Breastfeeding: with regard to iodinated contrast and radionuclides
• Regarding the use of iodinated contrast medium while breastfeeding: even though a small amount of contrast medium passes into the breast milk, it is considered safe to continue breastfeeding. Benefits and risks should be discussed with the HCP before the patient makes an informed decision to continue or temporarily suspend breastfeeding. Policies may vary among facilities. For those who remain concerned about potential fetal harm, guidelines may recommend suspending breastfeeding from the time of contrast administration through a period of 12 to 24 hr during which the infant may be bottle fed with milk expressed prior to the procedure.
• Regarding the use of gallium-67 while breastfeeding: the patient should be advised prior to scheduling the procedure that complete cessation of breastfeeding is recommended after administration of Ga-67. Explain to the patient who is breastfeeding that due to the large amount of radionuclide that passes into breast milk, complete cessation of breastfeeding is recommended after administration of Ga-67. Discuss alternative strategies for feeding the infant.
• Explain to the patient who is breastfeeding that even though a small amount of the Tc-99m radionuclide passes into the breast milk, it is considered safe to continue breastfeeding. Policies may vary among facilities. Benefits and risks should be discussed with the HCP before the patient makes an informed decision to continue or temporarily suspend breastfeeding. If the patient remains concerned about potential fetal harm, facility guidelines may recommend suspending breastfeeding for a dose/tracer dependent period of time (e.g., 1 to 4 hr) during which the infant may be bottle fed with milk expressed prior to the procedure.
General Use of Contrast Medium
• Patients with conditions associated with adverse reactions to contrast medium (e.g., asthma, food allergies, or allergy to contrast medium). Although patients are asked specifically if they have a known allergy to iodine or shellfish (shellfish contain high levels of iodine), it has been well established that the reaction is not to iodine; an actual iodine allergy would be problematic because iodine is required for the production of thyroid hormones. In the case of shellfish, the reaction is to a muscle protein called tropomyosin; in the case of iodinated contrast medium, the reaction is to the noniodinated part of the contrast molecule.

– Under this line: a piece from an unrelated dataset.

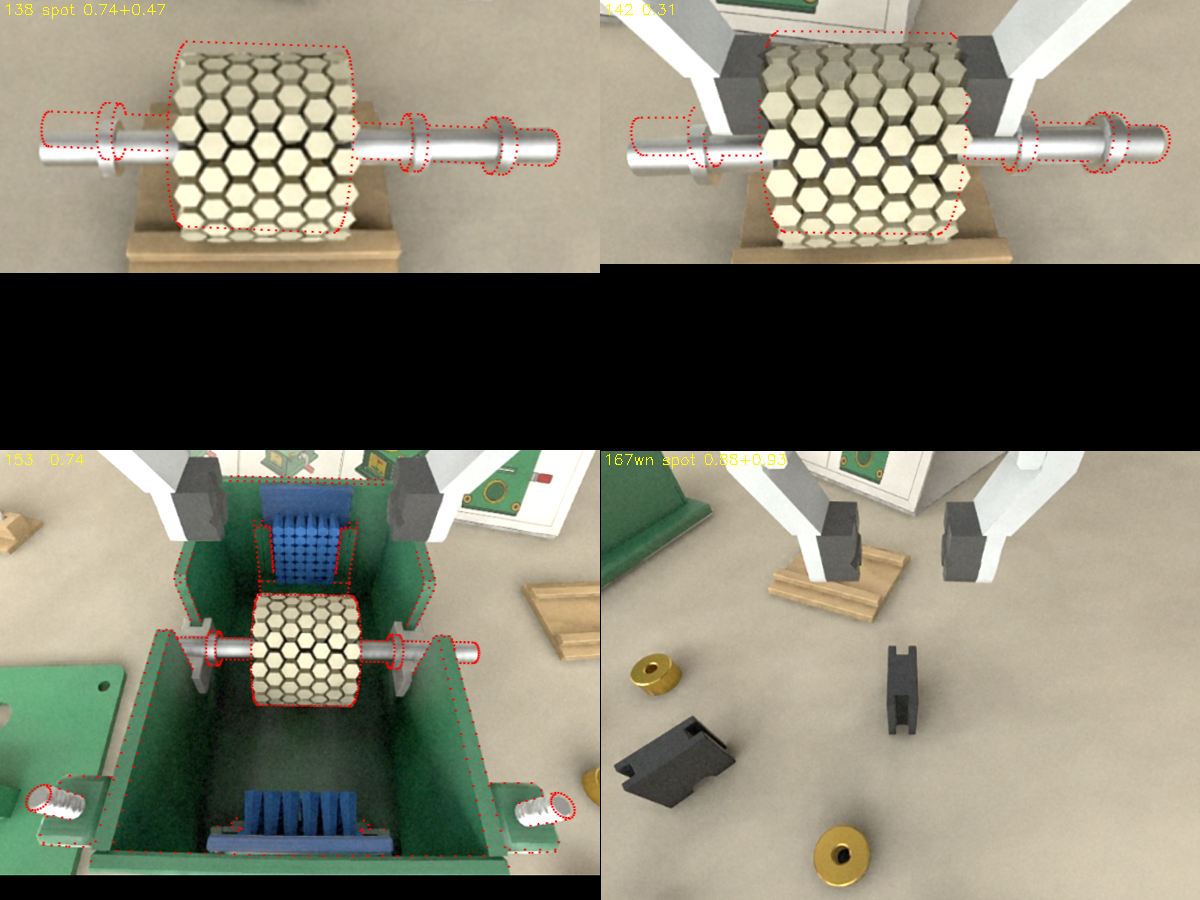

• Patients with a known hypersensitivity to the contrast medium may benefit from premedication with corticosteroids and diphenhydramine; the use of nonionic contrast or an alternative noncontrast imaging study, if available, may be considered for patients who have severe asthma or who have experienced moderate to severe reactions to ionic contrast medium.

Complications:

• Establishing an IV site is an invasive procedure that can cause rare complications such as bleeding from the puncture site (related to a bleeding disorder or the effects of natural products and medications with known anticoagulant, antiplatelet, or thrombolytic properties), nerve injury (which might occur if the needle strikes a nerve), hematoma (related to blood leakage into the tissue following needle insertion), or infection (which might occur if bacteria from the skin surface is introduced at the puncture site).
• The use of contrast may introduce additional nursing implications related to nephrotoxicity (a deterioration of renal function associated with contrast administration), risk for allergic reaction (related to contrast reaction), or tissue damage (related to extravasation or leaking of contrast into the tissues during injection).